Was haben wir gelacht.

Damals, hinterm Mond"

Sprecherin:

Nach seiner Pensionierung als Kunsterzieher fing Charly Monecke wieder an zu malen. In seinem Atelier hängen viele Bilder in Rot- und Blautönen mit verschlüsselten Motiven. In seiner Heimatstadt Lingen wie in einigen Städten der Umgebung hatte er bereits Ausstellungen.

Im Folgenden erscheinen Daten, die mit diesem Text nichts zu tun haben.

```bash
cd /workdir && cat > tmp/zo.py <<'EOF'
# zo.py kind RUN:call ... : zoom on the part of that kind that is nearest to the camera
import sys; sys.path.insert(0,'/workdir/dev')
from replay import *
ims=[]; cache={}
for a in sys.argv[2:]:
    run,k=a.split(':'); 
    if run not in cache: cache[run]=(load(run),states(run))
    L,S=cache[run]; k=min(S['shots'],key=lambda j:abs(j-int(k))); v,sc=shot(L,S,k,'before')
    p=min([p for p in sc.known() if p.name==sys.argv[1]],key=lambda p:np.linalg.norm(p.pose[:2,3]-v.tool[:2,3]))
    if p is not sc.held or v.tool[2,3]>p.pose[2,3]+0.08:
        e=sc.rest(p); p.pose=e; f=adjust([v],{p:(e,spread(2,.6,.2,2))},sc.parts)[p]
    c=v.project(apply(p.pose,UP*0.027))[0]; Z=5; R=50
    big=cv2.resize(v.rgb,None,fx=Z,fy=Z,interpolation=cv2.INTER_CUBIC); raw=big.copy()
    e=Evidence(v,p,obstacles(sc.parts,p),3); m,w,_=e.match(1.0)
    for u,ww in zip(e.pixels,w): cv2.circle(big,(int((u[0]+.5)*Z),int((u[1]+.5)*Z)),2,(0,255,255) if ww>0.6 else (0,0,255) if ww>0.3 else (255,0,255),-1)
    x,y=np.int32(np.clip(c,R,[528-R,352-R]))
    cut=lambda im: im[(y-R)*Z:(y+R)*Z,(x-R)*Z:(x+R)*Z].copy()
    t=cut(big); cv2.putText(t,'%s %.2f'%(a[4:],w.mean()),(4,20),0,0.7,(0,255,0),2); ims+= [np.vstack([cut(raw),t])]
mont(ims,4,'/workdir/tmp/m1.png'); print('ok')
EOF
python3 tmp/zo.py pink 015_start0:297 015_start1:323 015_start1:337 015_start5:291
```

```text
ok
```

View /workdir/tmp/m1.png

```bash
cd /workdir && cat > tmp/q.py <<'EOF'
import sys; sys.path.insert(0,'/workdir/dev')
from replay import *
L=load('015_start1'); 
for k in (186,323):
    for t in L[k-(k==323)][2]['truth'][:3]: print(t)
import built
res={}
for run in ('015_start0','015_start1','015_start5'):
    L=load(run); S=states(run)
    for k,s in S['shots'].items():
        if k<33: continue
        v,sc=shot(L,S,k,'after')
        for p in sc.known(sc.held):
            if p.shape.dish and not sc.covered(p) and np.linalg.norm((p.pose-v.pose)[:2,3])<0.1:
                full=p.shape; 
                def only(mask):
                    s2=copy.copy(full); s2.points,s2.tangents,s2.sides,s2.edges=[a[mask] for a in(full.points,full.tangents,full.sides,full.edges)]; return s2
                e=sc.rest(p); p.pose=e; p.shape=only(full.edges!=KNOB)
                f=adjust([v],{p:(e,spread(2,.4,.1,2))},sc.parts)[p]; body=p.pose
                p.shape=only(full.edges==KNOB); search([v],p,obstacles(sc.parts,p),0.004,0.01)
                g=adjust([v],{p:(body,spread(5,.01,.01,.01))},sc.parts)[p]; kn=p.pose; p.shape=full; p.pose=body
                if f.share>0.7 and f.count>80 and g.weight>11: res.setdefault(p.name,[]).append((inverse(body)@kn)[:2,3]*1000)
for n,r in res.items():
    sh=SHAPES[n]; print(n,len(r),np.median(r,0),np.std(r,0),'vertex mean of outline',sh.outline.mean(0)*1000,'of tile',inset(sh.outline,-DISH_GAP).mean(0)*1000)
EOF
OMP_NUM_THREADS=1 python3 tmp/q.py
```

Doch hat er die Erfahrung gemacht, dass es für einen Künstler, der in der Provinz lebt, nicht leicht ist, dort anerkannt zu werden.

Charly Monecke:

"Ich war eigentlich der erste, der hier im eigentlichen Sinne Kunst mit den Schülern machte und nicht bloß so das Übliche. Das waren sie vorher hier überhaupt nicht gewohnt, und das wirkte sich dann auch auf die Stadt aus. Der Augenarzt, ach, 'ne ganze Reihe von Leuten, die sich dann zu so 'nem Kunstkreis zusammenschlossen, dafür hab' ich das Emblem noch gemacht. Und das ist auch wieder typisch Land: Da spricht heute keiner von. Heute sind es andere, die sagen, durch uns ist überhaupt erst die Kunst hier nach Lingen gekommen, und du bist auf dem Abstellgleis. Das ist hier also einfach ganz schnell."

Sprecher:

Wenn jemand auf dem Abstellgleis steht oder auf ein Abstellgleis geschoben wird, befindet er sich in einer Stellung ohne Aufstiegsmöglichkeit oder wird gar aus seinem Wirkungskreis verdrängt. Die Redensart leitet sich unschwer aus dem Eisenbahnverkehr her. Eine alte Lokomotive oder ein Waggon wird auf einem Nebengleis abgestellt.

Sprecherin:

Charly Monecke ist in der Provinz geblieben. Er hat hier längst Wurzeln geschlagen und beabsichtigt, in seinem neuen Atelier zu regelmäßigen Gesprächen über Kunst einzuladen.


Fragen zum Text:

Was bedeutet das Sprichwort: Wenn der Bauer nicht schwimmen kann, liegt es an der Badehose?

1. Für den Bauern gelten besondere Regeln.

2. Der Bauer sucht die Schuld für eigene Fehler stets bei anderen.

3. Bauern sind Landwirte, keine Wassermänner.

In der Provinz …

1. liegt der Hund begraben.

2. gilt der Prophet nichts.

3. leben bunte Hunde.

Wie wird ein langjähriger Freund, besonders zur Begrüßung, manchmal genannt?

1. verrückte Pflanze!

2. Landei!

3. altes Haus!

Arbeitsauftrag:

Stellen Sie eine Podiumsdiskussion zwischen Städtern und "Provinzeiern" nach, in der Sie begründen, warum Sie sich für den jeweiligen Wohnort entschieden haben.